Note that in the code type rules some of the relations between types flip around. Perhaps an intuition that might help in understanding why this is the case is to think of the subtype relation as a “usability” relation - i.e. if T1 <= T2 then a term of type T1 can be used anywhere we are expecting a term of type T2.
So for example consider the following two function declarations
fun f1(int) -> int fun f2(num) -> nat
The function f2 can be used in any situation where we might use f1 and so
(fun(num) -> nat) <= (fun(int) -> int)
Below we list other subtyping rules where m<= is the moded subtype relation.

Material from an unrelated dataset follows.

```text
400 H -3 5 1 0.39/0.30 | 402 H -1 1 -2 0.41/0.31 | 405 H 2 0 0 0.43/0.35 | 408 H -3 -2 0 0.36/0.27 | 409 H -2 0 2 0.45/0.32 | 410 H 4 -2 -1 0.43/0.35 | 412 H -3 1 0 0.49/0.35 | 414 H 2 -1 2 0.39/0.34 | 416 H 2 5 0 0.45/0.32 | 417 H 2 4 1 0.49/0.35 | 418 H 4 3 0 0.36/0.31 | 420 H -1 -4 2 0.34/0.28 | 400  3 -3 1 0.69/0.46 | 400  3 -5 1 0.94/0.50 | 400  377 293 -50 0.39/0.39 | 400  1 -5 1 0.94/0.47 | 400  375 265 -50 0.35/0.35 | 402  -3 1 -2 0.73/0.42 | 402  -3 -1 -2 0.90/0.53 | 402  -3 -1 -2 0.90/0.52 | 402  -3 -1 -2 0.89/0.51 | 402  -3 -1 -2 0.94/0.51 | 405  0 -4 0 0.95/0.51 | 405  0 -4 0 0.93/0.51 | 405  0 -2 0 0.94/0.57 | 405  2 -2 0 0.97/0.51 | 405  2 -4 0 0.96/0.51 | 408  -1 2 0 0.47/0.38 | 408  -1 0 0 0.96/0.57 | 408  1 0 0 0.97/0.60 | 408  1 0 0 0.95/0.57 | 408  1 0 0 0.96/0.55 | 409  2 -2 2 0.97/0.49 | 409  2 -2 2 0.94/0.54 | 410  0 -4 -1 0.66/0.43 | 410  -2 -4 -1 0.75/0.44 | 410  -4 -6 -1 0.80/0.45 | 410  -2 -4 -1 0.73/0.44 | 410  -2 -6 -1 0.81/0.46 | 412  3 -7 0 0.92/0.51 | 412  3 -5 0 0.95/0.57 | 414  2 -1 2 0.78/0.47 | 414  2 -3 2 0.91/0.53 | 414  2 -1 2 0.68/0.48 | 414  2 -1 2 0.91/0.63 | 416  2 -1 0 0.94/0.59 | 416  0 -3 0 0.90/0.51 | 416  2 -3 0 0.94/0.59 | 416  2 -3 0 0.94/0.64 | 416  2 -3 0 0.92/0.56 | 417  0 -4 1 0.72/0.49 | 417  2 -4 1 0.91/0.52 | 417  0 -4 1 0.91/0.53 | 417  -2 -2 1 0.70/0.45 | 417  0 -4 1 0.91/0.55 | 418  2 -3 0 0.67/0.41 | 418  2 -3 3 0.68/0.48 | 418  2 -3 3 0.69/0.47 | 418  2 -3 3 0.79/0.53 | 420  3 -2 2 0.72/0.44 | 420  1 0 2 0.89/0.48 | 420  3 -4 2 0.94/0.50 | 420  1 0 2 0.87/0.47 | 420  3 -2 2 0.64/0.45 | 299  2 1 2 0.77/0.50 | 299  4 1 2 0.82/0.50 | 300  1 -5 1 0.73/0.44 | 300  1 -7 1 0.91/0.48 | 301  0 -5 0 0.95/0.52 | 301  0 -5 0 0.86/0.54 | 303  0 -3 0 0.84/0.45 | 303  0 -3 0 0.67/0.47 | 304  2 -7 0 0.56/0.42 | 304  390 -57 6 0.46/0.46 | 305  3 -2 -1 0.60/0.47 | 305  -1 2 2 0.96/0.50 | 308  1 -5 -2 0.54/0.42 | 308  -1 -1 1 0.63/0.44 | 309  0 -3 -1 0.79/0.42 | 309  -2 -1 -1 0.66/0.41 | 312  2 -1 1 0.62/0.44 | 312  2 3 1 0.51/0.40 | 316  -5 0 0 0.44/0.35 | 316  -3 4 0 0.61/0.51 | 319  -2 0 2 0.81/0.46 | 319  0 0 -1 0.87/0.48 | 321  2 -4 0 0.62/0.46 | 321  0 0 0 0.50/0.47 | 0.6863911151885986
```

list(T1) <= list(T2) iff T1 <= T2
set(T1) <= set(T2) iff T1 <= T2
atom_naming(CodeT1) <= atom_naming(CodeT2) iff CodeT1 <= CodeT2
term_naming(CodeT1) <= term_naming(CodeT2) iff CodeT1 <= CodeT2
(T1, ..., Tn) <= (T1’, ..., Tn’) iff Ti <= Ti’ for each i: 1..n
For an enumeration or range type the subtype relation is subset
Each enumeration and range type is a subtype of the appropriate
atomic type (e.g. nat, string, atom)
T1 <= T1 || T2
T2 <= T1 || T2
For an enumerated constructor type
CT(T1, ..., Tn) <= CT(T1’, ..., Tn’) iff
(T1, ..., Tn) <= (T1’, ..., Tn’)
(fun(T1, ..., Tn) -> T) <= (fun(T1’, ..., Tn’) -> T’) iff
(T1’, ..., Tn’) <= (T1, ..., Tn) and T <= T’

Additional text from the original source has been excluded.